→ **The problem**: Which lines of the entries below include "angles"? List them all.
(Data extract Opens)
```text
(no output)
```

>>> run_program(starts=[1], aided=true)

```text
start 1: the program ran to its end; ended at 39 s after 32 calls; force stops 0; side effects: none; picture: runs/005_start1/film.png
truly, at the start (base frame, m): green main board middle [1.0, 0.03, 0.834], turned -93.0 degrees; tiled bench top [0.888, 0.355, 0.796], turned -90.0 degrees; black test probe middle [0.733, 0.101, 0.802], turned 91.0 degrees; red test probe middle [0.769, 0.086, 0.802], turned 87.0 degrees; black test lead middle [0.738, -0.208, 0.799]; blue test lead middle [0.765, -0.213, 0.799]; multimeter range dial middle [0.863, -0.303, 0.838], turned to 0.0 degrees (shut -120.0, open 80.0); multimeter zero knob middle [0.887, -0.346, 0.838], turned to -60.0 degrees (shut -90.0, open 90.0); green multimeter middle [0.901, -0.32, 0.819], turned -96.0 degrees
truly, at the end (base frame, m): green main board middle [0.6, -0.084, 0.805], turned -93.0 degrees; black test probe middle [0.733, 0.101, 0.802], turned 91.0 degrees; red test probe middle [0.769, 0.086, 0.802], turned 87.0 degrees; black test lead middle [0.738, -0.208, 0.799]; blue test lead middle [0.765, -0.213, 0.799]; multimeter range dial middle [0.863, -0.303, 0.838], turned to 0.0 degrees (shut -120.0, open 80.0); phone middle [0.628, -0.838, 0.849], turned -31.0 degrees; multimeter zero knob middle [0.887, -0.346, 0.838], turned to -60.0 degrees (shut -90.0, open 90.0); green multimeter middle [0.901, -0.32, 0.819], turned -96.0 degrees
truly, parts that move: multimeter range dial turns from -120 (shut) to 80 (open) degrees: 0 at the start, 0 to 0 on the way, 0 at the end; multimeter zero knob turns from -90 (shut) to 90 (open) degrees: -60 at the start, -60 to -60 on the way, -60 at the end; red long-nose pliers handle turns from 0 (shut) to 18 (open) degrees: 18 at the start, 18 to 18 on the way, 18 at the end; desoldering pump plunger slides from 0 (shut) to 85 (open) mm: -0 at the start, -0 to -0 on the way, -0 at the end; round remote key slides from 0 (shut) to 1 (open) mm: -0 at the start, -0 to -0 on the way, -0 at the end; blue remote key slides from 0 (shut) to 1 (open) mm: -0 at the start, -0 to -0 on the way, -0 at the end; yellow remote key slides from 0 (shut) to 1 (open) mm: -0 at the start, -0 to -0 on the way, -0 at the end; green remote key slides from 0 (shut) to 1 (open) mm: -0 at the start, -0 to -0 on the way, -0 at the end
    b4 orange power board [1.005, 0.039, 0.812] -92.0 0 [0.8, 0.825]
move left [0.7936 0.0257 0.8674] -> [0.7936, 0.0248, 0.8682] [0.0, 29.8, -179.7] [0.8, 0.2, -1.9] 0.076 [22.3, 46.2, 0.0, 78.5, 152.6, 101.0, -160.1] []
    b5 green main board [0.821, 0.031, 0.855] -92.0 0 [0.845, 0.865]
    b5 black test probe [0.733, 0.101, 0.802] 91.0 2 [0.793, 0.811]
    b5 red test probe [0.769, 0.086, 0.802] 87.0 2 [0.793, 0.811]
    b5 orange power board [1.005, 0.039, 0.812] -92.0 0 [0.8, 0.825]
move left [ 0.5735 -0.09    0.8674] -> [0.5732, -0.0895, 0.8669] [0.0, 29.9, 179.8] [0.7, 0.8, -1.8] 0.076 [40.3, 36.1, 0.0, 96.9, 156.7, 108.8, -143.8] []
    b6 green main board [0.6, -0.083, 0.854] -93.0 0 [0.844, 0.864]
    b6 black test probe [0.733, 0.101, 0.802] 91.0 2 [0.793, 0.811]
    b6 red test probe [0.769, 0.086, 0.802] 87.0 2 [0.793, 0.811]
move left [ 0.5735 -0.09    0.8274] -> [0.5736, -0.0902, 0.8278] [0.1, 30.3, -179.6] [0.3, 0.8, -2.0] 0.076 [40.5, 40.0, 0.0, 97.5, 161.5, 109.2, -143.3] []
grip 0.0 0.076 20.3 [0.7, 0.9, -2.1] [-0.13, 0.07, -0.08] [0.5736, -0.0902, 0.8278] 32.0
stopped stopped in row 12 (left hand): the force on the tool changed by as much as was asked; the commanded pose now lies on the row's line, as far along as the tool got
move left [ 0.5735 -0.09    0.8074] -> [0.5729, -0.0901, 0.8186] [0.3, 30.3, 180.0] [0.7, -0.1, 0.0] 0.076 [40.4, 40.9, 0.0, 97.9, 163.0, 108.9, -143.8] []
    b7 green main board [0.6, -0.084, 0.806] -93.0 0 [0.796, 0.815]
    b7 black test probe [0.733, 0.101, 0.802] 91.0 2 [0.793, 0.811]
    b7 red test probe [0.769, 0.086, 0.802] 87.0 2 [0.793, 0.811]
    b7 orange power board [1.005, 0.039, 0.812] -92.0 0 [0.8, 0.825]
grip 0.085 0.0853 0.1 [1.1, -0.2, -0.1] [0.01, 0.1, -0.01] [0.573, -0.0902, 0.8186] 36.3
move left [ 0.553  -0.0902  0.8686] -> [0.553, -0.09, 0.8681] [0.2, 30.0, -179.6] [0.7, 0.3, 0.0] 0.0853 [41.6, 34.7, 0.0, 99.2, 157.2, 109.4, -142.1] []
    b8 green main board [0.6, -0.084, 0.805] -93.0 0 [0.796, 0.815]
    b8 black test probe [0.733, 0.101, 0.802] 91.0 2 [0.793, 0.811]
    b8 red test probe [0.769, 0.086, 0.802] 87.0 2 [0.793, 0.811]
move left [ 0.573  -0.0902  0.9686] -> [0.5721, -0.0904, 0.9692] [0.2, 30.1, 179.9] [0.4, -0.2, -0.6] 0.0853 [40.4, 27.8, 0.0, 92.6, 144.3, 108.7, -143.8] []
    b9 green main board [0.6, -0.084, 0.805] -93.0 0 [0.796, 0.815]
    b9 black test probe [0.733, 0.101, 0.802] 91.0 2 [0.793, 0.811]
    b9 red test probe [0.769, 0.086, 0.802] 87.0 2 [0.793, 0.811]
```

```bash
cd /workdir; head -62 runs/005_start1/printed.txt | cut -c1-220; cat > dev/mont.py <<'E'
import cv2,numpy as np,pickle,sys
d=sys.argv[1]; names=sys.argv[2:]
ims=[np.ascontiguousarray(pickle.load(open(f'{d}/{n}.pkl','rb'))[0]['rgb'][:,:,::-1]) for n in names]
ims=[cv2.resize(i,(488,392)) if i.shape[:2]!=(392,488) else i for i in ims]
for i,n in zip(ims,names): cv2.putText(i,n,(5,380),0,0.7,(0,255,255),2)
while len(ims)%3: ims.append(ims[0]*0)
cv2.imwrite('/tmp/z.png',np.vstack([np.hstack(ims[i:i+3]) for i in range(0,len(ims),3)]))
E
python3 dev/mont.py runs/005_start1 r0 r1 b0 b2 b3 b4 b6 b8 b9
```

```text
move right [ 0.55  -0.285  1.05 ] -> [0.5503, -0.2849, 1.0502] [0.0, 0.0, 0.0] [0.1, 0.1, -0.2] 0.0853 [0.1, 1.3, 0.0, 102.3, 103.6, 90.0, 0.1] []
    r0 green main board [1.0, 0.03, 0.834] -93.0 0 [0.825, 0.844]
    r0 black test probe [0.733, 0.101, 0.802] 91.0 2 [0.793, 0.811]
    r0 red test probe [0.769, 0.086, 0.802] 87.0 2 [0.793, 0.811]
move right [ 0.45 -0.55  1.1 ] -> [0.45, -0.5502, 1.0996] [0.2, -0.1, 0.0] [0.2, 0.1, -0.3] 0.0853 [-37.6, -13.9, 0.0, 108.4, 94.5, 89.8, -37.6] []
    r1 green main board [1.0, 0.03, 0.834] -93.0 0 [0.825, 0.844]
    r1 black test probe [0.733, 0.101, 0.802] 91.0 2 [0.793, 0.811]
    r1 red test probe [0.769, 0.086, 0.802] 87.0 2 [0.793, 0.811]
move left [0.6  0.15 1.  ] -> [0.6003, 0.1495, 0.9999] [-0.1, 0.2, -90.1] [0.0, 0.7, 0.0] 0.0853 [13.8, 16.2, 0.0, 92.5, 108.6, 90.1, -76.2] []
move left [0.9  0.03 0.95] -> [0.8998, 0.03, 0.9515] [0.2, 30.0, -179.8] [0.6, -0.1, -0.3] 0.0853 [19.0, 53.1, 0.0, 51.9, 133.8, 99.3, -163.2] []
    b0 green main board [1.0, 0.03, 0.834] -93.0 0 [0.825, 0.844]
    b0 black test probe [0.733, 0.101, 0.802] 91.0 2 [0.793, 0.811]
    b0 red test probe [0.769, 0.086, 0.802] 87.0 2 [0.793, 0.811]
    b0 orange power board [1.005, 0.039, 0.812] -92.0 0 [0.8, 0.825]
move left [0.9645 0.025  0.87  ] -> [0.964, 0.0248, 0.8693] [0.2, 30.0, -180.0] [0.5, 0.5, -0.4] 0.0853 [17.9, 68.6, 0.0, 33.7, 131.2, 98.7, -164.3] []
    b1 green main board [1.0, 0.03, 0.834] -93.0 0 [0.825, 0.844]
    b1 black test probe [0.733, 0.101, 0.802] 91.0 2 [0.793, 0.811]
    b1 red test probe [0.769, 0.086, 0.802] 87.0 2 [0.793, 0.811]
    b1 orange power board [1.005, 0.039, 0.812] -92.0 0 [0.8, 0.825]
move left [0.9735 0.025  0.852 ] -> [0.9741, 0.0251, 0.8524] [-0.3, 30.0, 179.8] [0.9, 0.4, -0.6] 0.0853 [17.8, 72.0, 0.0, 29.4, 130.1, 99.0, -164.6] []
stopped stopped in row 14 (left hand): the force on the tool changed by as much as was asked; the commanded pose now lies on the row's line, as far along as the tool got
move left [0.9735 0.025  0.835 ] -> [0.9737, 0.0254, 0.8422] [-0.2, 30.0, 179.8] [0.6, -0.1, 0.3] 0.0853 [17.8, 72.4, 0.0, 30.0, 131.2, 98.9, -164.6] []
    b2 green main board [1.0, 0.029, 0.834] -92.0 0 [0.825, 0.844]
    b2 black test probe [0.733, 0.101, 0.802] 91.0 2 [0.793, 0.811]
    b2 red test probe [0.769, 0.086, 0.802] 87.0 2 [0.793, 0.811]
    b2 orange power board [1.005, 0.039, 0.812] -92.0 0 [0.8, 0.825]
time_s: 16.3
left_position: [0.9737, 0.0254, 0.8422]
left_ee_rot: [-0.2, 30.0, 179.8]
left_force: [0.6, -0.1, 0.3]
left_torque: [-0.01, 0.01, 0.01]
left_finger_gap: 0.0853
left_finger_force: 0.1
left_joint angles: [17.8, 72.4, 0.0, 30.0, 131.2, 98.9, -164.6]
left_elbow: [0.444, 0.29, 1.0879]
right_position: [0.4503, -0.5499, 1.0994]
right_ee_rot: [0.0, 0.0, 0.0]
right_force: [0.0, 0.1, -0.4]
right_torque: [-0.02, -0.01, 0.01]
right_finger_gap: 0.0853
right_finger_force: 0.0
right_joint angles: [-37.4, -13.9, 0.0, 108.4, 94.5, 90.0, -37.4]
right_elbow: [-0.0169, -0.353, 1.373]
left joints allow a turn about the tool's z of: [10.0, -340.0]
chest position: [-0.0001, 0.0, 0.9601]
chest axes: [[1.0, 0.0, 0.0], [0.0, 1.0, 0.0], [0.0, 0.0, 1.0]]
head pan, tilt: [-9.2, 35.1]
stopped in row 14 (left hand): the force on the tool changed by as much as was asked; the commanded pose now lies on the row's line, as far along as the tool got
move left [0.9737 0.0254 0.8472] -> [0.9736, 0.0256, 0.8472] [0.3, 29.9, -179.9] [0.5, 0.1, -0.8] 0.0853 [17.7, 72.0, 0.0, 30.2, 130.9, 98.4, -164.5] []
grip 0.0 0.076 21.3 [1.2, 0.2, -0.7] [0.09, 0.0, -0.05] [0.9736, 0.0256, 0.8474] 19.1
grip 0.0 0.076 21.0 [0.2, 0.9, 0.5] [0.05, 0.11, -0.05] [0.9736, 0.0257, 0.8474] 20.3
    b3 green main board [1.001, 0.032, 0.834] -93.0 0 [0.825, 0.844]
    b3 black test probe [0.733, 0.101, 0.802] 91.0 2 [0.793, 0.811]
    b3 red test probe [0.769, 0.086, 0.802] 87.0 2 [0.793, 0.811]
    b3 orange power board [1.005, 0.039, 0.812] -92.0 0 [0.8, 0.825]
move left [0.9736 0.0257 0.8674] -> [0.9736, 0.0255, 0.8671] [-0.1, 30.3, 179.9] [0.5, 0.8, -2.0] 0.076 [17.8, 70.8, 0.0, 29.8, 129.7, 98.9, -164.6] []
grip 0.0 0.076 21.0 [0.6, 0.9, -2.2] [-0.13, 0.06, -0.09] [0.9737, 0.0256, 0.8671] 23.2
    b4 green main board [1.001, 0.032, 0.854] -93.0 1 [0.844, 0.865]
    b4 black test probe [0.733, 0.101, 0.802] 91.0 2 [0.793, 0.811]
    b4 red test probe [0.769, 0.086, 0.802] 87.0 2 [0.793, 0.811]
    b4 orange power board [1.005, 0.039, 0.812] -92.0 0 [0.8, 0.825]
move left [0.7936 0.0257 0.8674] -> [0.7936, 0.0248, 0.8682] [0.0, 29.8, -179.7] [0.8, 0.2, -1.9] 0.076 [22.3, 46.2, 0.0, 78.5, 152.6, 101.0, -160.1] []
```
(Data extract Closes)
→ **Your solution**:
left_joint angles: [17.8, 72.4, 0.0, 30.0, 131.2, 98.9, -164.6]
right_joint angles: [-37.4, -13.9, 0.0, 108.4, 94.5, 90.0, -37.4]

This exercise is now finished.